The misnamed National Endowment for Democracy (NED) is nothing more than a costly program that takes US taxpayer funds to promote favored politicians and political parties abroad. What the NED does in foreign countries, through its recipient organizations the National Democratic Institute (NDI) and the International Republican Institute (IRI), would be rightly illegal in the United States. The NED injects “soft money” into the domestic elections of foreign countries in favor of one party or the other. Imagine what a couple of hundred thousand dollars will do to assist a politician or political party in a relatively poor country abroad. It is particularly Orwellian to call US manipulation of foreign elections “promoting democracy.” How would Americans feel if the Chinese arrived with millions of dollars to support certain candidates deemed friendly to China? Would this be viewed as a democratic development?
In an excellent study of the folly of the National Endowment for Democracy, Barbara Conry notes that:
“NED, which also has a history of corruption and financial mismanagement, is superfluous at best and often destructive. Through the endowment, the American taxpayer has paid for special-interest groups to harass the duly elected governments of friendly countries, interfere in foreign elections, and foster the corruption of democratic movements…
“…the controversy surrounding NED questions the wisdom of giving a quasi-private organization the fiat to pursue what is effectively an independent foreign policy under the guise of ‘promoting democracy.’ Proponents of NED maintain that a private organization is necessary to overcome the restraints that limit the activities of a government agency, yet they insist that the American taxpayer provide full funding for this initiative. NED’s detractors point to the inherent contradiction of a publicly funded organization that is charged with executing foreign policy (a power expressly given to the federal government in the Constitution) yet exempt from nearly all political and administrative controls…
“…In the final analysis, the endowment embodies the most negative aspects of both private aid and official foreign aid the pitfalls of decentralized ‘loose cannon’ foreign policy efforts combined with the impression that the United States is trying to ‘run the show’ around the world.”
The National Endowment for Democracy is dependent on the US taxpayer for funding, but because NED is not a government agency, it is not subject to Congressional oversight. It is indeed a heavily subsidized foreign policy loose cannon.
Since its founding in 1983, the National Endowment for Democracy has been headed by Carl Gershman, a member of the neo-Trotskyite Social Democrats/USA.
Perhaps that is one reason much of what NED has done in the former Communist Bloc has ended up benefiting former communists in those countries.

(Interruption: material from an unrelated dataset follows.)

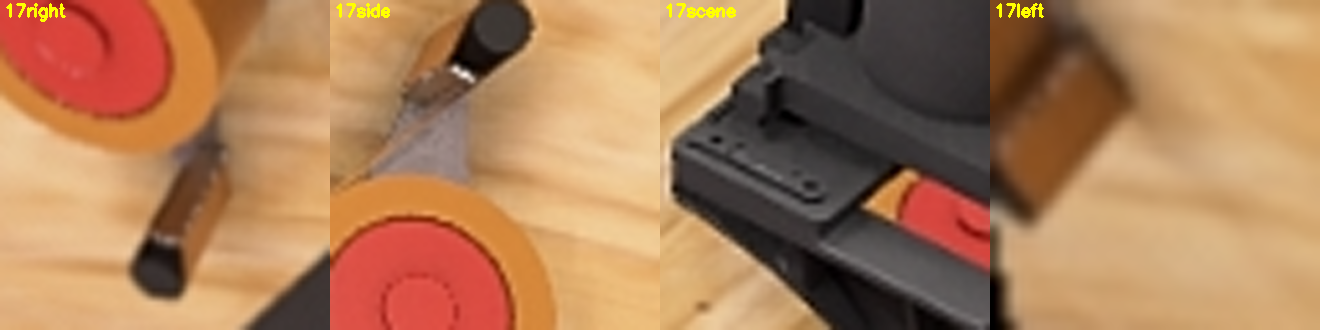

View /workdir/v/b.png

As British Helsinki Human Rights Group Director Christine Stone has written:
Both (IRI and NDI) are largely funded by the National Endowment for Democracy (NED) … which, in turn, receive money from the American taxpayer. Both have favoured the return to power of former high-ranking Communists which has also meant co-opting foot-soldiers from the new left who have extremely liberal ideas…
Skender Gjinushi, speaker of the Albanian parliament, thanks the IRI for its assistance in drafting the Albanian constitution in 1998. What the IRI does not say is that Gjinushi was a member of the brutal Stalinist Politburo of Enver Hoxha’s Communist Party until 1990 and one of the main organizers of the unrest that led to the fall of the Democratic Party government in 1997 and the death of over 2000 people.

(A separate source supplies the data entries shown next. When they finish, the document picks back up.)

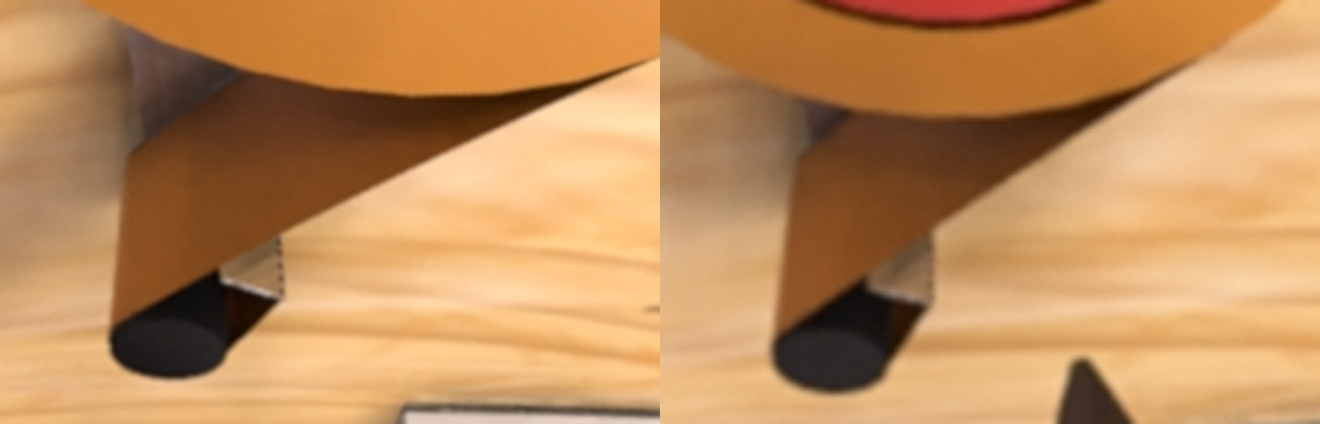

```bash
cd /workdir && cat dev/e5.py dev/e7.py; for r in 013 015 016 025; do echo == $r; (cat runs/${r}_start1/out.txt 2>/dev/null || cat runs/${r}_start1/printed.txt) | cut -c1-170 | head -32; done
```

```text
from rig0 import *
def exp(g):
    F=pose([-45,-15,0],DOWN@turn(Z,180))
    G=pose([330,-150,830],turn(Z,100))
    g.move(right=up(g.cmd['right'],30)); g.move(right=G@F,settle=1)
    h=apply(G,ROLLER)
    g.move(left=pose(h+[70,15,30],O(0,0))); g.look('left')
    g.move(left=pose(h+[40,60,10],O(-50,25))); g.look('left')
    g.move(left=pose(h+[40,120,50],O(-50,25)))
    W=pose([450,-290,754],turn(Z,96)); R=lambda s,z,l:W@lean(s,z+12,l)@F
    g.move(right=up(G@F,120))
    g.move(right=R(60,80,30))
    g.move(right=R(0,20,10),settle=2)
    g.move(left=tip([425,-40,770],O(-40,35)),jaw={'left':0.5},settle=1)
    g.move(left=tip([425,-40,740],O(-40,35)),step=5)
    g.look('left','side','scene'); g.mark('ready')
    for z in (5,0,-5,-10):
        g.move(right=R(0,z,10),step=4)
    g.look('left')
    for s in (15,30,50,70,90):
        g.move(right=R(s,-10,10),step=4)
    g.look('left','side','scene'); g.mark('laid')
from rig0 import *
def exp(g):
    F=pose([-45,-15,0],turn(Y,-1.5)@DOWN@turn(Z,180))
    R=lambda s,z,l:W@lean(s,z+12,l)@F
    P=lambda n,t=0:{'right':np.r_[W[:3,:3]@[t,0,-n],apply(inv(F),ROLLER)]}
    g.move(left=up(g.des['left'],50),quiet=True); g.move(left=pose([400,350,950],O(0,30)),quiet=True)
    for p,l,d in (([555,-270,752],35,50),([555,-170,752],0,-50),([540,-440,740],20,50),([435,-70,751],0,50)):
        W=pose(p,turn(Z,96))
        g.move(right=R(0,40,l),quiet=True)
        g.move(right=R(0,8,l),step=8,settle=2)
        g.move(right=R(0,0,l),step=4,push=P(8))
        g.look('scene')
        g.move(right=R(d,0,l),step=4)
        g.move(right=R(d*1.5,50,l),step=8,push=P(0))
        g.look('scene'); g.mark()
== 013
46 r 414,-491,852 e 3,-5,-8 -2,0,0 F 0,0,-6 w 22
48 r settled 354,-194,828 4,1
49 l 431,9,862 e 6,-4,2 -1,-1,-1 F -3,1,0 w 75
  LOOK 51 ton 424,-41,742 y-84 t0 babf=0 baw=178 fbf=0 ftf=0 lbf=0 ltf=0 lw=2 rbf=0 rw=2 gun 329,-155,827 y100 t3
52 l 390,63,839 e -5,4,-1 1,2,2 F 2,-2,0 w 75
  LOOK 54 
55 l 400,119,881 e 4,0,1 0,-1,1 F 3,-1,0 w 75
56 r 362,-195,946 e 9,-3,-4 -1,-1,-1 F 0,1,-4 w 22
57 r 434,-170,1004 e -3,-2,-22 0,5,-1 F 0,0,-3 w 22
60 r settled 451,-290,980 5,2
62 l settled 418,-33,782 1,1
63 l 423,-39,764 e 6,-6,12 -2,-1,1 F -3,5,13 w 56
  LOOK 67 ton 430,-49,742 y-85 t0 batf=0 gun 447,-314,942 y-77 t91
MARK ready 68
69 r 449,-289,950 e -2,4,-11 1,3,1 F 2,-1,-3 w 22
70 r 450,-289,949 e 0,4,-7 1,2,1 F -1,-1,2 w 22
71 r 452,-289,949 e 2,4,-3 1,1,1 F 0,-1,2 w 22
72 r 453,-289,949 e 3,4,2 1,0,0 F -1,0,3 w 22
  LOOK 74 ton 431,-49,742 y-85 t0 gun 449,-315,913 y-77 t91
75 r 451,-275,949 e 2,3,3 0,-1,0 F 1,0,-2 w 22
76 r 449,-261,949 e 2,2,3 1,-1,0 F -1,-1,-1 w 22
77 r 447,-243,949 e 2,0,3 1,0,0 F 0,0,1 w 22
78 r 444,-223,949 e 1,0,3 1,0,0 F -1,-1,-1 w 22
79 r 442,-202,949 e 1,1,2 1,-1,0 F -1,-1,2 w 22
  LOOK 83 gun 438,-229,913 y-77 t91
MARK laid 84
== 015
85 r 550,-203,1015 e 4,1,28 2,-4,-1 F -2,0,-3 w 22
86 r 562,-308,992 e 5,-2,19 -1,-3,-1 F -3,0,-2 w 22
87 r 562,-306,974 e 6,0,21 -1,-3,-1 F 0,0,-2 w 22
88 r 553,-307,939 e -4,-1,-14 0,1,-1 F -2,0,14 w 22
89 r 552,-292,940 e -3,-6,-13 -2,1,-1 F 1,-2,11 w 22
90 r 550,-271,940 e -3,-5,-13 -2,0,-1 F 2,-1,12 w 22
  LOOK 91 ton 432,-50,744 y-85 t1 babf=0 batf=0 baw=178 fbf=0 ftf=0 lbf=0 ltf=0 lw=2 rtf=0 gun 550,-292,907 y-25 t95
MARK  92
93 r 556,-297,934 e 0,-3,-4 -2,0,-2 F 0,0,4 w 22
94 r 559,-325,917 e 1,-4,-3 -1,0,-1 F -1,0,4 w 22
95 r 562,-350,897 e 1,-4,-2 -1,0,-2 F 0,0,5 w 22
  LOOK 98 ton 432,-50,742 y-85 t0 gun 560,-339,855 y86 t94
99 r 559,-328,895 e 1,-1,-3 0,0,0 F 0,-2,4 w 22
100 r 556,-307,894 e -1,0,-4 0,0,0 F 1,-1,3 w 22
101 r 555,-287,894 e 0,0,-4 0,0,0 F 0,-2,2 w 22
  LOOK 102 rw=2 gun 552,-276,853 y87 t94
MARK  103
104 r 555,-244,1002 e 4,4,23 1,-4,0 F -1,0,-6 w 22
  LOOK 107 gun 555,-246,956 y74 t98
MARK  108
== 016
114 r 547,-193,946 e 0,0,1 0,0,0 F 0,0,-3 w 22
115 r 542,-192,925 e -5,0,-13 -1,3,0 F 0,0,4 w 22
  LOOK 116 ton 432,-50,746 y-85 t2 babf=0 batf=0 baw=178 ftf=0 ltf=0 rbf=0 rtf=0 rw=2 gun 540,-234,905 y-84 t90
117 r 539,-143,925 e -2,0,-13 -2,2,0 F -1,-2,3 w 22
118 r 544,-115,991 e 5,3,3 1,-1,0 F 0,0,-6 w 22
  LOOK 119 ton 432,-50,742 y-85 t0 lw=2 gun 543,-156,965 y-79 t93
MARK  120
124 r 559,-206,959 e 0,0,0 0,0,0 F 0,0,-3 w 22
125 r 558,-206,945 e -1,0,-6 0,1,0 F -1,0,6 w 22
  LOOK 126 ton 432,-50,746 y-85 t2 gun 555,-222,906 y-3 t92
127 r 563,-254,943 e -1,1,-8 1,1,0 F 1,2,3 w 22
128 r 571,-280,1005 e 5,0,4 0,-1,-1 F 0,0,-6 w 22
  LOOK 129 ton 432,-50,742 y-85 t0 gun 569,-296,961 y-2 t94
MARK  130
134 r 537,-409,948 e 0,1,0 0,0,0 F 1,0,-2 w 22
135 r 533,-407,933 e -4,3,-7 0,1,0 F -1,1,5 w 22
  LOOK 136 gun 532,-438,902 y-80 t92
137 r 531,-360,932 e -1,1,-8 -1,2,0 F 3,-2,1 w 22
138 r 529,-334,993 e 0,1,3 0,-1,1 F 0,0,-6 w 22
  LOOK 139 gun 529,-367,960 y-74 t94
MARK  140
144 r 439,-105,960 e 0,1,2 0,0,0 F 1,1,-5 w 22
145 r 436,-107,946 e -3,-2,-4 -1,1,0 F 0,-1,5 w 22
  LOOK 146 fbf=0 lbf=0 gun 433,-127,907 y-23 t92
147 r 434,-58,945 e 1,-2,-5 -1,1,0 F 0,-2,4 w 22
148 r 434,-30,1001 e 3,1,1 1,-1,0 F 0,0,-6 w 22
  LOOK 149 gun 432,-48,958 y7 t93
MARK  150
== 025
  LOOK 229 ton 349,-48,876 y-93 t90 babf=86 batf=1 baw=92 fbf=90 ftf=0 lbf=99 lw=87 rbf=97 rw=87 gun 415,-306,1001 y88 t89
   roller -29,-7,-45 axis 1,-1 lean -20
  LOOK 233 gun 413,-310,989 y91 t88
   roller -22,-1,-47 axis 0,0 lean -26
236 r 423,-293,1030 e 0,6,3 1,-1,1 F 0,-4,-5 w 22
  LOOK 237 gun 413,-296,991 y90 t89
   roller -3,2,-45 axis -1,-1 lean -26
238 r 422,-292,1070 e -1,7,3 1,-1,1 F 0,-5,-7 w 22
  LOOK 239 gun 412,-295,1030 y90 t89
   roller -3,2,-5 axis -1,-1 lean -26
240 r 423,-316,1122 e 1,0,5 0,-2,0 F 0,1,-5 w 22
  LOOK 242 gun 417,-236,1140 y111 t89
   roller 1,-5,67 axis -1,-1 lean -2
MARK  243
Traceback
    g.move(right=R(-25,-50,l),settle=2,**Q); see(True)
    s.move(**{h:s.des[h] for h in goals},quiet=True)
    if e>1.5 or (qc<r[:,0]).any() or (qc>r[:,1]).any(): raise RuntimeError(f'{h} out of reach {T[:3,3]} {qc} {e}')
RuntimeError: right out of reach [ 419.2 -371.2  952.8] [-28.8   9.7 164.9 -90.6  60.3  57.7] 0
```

President Stoyanov of Bulgaria drools: “Without IRI’s support we could not have come so far so fast.” Indeed. Indeed. So far did they come that Ivan Kostov (who supplies another encomium to IRI) was catapulted from his job teaching Marxism-Leninism at Sofia University to being prime minister of Bulgaria and a leader of “reform.”
In Slovakia, NED funded several initiatives aimed at defeating the freely-elected government of Prime Minister Vladimir Meciar, who, interestingly, had been persecuted by the previous Communist regime. After the election, an IRI newsletter boasted that “IRI polls changed the nature of the campaign,” adding that IRI efforts secured “a victory for reformers in Slovakia.” What the IRI does not say is that many of these “reformers” had been leading members of the former Communist regime of then-Czechoslovakia. Is this democracy?

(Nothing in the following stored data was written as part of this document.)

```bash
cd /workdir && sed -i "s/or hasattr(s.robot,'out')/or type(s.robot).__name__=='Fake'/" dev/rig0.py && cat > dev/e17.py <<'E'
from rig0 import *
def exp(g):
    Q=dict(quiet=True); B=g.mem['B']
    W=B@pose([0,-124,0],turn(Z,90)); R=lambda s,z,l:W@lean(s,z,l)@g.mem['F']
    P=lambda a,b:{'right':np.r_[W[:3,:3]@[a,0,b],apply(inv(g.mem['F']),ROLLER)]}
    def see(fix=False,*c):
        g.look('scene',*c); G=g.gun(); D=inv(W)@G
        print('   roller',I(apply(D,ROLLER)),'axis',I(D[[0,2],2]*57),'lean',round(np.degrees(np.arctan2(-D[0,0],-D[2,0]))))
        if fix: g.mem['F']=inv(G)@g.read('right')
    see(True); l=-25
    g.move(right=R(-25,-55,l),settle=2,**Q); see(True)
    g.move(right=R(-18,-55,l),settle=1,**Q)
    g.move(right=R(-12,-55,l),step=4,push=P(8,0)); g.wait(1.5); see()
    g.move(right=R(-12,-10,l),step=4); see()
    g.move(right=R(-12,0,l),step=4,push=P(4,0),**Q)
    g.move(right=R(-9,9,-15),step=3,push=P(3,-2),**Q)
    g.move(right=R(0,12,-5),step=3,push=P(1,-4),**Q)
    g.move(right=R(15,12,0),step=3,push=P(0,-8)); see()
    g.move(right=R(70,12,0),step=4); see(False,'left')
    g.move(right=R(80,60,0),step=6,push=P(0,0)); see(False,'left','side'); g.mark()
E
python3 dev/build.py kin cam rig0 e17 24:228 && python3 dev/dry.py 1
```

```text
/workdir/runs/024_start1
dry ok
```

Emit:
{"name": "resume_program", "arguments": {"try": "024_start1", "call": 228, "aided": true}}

More recently, IRI president George A. Folsom last year praised a coup against Venezuela’s democratically-elected president, saying, “Last night, led by every sector of civil society, the Venezuelan people rose up to defend democracy in their country.” It was later revealed that the National Endowment for Democracy provided funds to those organizations that initiated the violent revolt in the streets against Venezuela’s legal leaders. More than a dozen civilians were killed and hundreds were injured in this attempted coup. Is this promoting democracy?
The National Endowment for Democracy, by meddling in the elections and internal politics of foreign countries, does more harm to the United States than good. It creates resentment and ill-will toward the United States among millions abroad. It is beyond time to de-fund this Cold War relic and return to the foreign policy of our founders, based on open relations and trade with all countries and free from meddling and manipulation in the internal affairs of others.